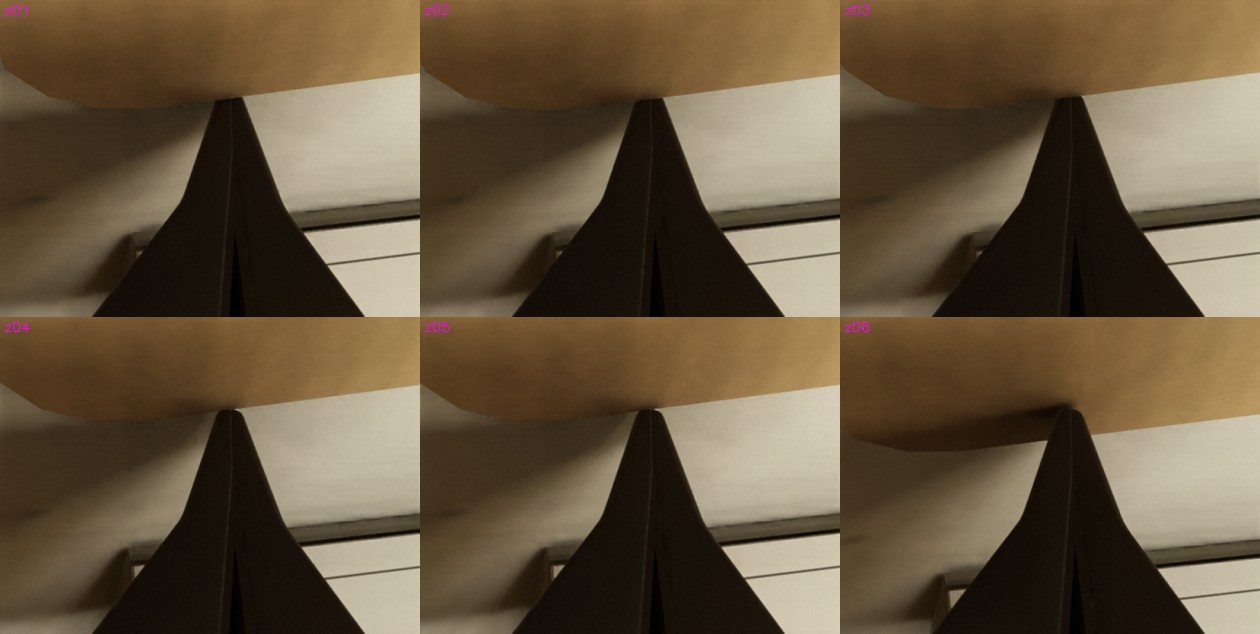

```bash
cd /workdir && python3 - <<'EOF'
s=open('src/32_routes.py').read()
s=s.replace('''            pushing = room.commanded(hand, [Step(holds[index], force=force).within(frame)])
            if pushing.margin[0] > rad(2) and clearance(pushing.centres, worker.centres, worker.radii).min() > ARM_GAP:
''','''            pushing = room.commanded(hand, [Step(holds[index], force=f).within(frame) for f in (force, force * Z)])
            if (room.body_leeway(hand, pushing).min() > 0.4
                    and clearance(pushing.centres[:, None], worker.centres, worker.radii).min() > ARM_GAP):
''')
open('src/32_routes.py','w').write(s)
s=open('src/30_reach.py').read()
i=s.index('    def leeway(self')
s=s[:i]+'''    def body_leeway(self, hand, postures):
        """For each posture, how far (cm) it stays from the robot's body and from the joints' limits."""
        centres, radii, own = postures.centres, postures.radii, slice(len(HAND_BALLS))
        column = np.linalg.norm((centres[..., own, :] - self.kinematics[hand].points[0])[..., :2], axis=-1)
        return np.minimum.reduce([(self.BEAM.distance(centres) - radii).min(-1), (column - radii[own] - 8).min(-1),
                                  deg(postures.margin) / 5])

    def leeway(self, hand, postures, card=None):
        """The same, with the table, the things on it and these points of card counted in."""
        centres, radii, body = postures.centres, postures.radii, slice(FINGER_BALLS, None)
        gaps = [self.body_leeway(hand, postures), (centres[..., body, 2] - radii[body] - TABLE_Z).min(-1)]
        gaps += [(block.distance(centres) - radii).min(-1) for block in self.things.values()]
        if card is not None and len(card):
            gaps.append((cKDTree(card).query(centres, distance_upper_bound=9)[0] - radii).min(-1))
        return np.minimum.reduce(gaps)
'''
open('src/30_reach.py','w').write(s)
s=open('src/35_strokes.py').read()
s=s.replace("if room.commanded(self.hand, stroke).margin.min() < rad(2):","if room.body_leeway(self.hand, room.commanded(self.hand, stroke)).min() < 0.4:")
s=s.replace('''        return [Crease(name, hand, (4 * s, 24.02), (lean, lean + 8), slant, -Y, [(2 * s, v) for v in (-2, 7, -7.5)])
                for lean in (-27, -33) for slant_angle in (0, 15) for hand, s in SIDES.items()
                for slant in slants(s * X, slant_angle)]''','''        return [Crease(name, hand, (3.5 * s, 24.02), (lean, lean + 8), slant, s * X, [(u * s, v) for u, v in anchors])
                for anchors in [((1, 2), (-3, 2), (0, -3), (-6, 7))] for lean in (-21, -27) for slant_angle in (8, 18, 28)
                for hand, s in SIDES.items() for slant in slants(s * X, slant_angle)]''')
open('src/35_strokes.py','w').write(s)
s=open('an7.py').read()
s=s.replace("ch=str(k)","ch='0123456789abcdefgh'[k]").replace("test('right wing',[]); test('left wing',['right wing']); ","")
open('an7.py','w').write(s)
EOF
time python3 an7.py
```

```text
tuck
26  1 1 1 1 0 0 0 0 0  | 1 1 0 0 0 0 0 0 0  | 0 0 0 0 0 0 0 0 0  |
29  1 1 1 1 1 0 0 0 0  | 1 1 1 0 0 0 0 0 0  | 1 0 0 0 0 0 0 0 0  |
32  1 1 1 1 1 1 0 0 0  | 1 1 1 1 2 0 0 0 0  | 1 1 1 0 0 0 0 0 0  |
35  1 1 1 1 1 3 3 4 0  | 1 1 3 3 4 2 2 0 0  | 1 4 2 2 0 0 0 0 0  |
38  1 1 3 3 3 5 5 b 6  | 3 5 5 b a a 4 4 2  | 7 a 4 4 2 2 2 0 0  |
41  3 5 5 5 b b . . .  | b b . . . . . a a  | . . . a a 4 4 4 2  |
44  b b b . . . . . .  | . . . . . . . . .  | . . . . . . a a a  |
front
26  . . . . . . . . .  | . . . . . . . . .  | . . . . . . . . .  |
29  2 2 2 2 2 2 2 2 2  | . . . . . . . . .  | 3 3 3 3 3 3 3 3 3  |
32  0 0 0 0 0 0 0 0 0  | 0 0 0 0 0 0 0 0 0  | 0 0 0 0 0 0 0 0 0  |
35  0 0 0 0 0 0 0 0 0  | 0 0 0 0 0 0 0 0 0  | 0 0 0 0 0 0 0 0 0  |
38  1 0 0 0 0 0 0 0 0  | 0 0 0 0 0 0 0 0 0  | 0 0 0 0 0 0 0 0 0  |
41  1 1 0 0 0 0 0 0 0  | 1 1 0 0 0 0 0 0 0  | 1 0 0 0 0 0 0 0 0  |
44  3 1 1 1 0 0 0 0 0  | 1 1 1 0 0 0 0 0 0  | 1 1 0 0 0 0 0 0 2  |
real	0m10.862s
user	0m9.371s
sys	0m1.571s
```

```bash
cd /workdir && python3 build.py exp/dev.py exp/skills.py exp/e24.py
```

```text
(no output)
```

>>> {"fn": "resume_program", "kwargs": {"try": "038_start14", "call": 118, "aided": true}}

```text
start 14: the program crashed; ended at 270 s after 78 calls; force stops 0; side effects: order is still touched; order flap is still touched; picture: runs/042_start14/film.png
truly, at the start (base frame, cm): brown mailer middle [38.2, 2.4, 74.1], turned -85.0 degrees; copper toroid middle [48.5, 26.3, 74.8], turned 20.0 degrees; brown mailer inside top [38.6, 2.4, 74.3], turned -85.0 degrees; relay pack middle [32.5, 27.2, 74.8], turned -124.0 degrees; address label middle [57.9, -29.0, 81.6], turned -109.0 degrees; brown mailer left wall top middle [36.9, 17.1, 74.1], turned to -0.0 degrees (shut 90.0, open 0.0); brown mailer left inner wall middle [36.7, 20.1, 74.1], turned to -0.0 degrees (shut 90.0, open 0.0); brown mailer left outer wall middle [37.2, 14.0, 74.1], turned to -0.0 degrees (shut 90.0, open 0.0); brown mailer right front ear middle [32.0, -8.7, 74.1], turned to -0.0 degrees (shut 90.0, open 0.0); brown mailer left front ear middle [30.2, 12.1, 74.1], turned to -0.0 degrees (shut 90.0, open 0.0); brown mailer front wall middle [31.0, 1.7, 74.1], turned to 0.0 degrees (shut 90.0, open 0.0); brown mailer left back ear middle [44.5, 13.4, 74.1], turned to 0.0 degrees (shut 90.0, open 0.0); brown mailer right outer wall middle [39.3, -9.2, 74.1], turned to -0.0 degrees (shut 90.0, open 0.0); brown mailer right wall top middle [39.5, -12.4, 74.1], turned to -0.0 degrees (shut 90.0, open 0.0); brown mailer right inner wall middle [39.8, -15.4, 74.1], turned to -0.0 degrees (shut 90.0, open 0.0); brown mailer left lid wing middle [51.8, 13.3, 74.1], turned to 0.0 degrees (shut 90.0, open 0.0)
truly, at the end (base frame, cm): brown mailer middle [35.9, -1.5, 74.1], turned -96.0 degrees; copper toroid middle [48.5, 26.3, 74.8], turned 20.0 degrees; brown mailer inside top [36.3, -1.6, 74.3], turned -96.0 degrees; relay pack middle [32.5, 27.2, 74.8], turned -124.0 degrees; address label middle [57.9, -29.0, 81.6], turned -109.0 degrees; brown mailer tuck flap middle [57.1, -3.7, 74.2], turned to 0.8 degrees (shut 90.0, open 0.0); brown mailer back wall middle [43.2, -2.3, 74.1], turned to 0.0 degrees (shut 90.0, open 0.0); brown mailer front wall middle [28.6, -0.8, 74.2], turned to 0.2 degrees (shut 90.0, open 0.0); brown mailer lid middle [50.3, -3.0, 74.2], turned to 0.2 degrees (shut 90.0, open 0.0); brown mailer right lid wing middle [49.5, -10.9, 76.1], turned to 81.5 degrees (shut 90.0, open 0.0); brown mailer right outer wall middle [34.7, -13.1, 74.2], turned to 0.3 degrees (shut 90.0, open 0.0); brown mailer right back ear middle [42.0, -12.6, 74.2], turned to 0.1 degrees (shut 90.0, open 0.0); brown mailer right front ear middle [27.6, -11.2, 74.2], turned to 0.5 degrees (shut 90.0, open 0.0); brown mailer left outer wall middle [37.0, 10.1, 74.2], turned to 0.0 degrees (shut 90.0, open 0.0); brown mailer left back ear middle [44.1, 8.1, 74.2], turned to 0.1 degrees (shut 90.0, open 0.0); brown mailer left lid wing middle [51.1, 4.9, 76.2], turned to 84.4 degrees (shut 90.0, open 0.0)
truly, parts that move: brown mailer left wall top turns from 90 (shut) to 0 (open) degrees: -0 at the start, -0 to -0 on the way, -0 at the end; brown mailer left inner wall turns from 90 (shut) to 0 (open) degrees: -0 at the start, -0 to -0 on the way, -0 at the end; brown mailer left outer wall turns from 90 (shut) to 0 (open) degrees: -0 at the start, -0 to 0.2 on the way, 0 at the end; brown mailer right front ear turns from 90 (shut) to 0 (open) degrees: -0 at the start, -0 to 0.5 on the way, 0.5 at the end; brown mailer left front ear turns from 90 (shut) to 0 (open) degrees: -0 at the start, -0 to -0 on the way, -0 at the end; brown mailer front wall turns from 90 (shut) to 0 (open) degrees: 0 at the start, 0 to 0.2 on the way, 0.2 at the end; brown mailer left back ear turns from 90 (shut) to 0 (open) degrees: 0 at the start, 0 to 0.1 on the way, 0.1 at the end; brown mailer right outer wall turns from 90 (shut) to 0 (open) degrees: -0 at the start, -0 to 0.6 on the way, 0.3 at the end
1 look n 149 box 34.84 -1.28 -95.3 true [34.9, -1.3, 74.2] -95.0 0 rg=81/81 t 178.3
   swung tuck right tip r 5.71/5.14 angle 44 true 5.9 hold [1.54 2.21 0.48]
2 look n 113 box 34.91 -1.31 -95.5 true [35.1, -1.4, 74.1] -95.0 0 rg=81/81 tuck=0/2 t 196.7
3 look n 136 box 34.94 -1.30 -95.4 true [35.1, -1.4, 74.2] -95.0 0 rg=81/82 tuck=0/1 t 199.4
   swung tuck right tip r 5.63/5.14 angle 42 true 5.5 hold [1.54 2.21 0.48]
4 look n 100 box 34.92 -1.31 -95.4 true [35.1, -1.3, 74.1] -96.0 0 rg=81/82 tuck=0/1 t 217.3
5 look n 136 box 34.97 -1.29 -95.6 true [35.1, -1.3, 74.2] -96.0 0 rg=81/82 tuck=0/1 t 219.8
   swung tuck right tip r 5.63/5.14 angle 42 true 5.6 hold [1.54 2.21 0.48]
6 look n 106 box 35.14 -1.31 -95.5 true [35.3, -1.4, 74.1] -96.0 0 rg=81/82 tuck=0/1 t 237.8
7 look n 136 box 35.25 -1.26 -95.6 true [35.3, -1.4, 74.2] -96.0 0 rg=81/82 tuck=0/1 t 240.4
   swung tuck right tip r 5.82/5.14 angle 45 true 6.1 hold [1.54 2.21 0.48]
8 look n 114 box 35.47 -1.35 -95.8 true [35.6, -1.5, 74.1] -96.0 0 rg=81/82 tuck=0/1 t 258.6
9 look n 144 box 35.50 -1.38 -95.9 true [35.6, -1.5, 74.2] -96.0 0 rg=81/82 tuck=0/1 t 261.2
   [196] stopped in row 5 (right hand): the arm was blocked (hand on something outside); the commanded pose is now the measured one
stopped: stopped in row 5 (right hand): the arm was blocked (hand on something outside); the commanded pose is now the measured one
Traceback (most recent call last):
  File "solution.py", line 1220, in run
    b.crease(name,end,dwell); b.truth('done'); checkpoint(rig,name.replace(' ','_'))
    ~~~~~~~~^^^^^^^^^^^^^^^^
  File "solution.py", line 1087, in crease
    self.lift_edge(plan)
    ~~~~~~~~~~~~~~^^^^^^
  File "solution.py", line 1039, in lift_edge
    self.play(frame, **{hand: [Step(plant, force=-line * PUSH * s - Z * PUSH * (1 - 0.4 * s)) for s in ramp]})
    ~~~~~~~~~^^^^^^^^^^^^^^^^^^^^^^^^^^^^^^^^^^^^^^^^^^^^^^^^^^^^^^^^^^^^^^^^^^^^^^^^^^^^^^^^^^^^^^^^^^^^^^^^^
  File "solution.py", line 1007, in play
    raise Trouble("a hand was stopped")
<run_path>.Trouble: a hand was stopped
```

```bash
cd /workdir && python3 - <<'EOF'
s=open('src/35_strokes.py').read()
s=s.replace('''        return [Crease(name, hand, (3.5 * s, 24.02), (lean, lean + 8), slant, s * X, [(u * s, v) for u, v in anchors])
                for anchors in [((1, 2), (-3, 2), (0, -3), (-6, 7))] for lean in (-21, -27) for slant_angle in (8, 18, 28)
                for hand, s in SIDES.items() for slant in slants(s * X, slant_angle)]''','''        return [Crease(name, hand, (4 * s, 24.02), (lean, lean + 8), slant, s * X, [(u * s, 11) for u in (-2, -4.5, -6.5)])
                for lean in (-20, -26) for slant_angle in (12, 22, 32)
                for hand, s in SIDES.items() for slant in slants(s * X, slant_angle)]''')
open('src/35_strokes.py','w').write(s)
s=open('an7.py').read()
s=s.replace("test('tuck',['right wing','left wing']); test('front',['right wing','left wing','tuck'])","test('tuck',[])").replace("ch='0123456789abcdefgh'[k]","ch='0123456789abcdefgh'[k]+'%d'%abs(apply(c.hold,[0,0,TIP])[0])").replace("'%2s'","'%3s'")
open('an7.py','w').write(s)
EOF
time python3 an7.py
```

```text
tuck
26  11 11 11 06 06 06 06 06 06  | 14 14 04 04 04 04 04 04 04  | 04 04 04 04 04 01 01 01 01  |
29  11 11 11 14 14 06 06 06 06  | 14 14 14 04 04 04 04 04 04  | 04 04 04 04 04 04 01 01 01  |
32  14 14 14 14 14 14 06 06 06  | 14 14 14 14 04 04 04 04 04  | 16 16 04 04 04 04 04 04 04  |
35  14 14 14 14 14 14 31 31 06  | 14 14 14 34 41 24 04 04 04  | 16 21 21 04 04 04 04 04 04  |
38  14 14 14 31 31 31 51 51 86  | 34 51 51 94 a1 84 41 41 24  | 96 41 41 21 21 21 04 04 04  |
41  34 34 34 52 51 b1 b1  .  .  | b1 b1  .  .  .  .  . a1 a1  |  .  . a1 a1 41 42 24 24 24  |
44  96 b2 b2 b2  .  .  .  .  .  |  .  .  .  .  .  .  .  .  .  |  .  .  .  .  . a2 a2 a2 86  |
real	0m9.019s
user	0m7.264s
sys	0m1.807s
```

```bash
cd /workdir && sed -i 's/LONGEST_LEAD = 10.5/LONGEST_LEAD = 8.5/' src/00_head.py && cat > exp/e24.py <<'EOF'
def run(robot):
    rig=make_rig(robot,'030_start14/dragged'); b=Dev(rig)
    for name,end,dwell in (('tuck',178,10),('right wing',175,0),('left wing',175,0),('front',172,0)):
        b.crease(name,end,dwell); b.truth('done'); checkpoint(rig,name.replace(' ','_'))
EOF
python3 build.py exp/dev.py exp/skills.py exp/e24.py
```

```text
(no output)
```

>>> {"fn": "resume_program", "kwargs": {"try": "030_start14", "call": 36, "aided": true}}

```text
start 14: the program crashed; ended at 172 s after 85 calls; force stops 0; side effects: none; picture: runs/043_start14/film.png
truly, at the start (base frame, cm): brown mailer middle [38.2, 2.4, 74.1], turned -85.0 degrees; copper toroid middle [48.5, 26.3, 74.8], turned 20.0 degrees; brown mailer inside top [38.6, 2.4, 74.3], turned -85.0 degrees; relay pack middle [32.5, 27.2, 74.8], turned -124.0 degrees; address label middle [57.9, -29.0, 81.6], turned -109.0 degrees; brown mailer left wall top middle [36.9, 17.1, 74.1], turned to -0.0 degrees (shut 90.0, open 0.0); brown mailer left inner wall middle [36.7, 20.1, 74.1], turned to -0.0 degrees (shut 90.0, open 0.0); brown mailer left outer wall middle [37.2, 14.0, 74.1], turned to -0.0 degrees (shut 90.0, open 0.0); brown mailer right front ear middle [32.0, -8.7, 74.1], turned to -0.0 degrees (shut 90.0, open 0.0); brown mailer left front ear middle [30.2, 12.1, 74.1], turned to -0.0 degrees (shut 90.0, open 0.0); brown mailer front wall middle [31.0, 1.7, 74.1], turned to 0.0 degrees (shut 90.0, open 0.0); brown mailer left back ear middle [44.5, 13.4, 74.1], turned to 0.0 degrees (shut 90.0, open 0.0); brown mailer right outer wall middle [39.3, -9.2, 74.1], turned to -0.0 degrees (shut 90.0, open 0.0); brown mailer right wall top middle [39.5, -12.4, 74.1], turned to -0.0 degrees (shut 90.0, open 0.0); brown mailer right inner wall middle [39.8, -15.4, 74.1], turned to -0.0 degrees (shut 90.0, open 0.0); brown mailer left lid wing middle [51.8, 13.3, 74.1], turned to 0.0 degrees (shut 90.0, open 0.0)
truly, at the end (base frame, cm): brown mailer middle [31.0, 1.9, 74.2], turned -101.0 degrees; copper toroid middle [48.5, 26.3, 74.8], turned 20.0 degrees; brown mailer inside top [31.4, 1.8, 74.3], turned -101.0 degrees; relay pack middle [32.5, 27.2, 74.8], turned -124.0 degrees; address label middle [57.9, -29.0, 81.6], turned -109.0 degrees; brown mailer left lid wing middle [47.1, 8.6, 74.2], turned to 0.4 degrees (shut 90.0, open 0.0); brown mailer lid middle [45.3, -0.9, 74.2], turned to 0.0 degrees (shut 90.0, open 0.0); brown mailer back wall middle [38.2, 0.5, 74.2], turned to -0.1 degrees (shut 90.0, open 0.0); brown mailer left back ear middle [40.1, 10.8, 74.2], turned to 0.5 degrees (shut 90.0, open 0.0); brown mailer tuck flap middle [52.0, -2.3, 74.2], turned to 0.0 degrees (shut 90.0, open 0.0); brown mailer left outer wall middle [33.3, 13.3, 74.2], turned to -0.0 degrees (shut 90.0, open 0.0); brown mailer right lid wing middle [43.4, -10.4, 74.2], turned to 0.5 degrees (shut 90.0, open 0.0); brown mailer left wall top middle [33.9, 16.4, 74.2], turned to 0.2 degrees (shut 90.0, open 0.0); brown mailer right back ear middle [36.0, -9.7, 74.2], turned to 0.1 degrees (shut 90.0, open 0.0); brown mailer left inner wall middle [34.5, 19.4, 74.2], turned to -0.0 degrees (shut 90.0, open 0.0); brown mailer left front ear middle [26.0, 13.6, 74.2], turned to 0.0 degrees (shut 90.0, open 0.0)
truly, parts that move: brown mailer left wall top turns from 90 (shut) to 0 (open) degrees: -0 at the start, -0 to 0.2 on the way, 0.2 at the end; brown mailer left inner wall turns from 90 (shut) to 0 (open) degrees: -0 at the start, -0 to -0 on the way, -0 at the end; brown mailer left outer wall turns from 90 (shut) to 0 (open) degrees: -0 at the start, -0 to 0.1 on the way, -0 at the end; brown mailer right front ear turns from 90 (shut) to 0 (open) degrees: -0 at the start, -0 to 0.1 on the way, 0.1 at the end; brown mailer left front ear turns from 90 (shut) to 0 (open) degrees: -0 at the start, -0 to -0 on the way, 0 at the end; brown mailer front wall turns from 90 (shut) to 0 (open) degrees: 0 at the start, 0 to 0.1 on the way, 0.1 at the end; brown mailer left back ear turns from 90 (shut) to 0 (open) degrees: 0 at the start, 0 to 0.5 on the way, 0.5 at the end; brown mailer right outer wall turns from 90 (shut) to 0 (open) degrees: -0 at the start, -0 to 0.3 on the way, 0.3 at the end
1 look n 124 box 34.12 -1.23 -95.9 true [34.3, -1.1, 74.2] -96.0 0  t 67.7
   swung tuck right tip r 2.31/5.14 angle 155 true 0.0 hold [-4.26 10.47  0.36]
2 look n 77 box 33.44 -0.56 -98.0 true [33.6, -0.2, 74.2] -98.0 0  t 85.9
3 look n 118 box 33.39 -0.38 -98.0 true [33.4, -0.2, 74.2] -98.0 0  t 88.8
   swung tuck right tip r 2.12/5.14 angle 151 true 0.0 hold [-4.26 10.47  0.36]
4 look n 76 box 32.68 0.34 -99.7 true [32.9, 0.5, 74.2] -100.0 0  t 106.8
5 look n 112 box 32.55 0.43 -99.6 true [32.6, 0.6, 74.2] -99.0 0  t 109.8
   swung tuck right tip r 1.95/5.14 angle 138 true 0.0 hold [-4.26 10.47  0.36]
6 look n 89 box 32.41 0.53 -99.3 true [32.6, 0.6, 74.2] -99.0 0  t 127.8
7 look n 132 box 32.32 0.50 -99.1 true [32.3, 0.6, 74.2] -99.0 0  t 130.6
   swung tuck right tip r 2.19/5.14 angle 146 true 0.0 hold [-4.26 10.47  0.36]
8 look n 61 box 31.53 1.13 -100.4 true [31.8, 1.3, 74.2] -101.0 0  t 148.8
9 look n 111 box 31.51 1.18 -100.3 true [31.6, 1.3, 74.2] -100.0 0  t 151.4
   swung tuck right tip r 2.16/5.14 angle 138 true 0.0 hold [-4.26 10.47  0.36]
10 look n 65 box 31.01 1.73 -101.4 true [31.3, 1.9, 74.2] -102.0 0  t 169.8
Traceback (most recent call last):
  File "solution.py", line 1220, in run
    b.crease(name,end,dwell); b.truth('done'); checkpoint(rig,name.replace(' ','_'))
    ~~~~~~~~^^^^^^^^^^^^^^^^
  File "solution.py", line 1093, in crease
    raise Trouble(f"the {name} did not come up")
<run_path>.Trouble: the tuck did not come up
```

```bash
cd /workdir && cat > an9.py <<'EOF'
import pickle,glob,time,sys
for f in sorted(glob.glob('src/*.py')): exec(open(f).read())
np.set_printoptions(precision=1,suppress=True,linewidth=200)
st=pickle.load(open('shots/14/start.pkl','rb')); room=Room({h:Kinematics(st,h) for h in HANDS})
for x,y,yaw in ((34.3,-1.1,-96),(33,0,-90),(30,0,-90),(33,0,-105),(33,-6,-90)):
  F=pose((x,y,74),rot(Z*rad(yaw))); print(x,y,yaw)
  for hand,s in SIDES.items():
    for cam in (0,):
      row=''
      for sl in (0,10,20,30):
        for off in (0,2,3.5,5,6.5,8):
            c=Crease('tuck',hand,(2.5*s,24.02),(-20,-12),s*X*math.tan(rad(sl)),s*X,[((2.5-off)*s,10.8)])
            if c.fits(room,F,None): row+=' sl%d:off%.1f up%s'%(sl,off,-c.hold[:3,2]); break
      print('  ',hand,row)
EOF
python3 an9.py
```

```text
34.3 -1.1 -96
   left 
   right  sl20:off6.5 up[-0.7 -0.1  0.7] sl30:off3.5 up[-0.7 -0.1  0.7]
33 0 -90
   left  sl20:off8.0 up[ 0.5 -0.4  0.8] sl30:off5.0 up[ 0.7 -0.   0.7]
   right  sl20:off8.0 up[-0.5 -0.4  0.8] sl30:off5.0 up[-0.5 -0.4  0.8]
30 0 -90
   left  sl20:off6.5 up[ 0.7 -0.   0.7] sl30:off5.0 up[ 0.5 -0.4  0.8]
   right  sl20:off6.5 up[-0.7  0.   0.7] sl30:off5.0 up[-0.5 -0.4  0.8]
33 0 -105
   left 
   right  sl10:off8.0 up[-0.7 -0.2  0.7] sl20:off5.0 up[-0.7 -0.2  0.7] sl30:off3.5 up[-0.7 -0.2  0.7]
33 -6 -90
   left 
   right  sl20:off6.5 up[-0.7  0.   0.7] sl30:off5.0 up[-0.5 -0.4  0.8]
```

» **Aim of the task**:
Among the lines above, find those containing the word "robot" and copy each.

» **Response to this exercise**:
        """For each posture, how far (cm) it stays from the robot's body and from the joints' limits."""
def run(robot):
    rig=make_rig(robot,'030_start14/dragged'); b=Dev(rig)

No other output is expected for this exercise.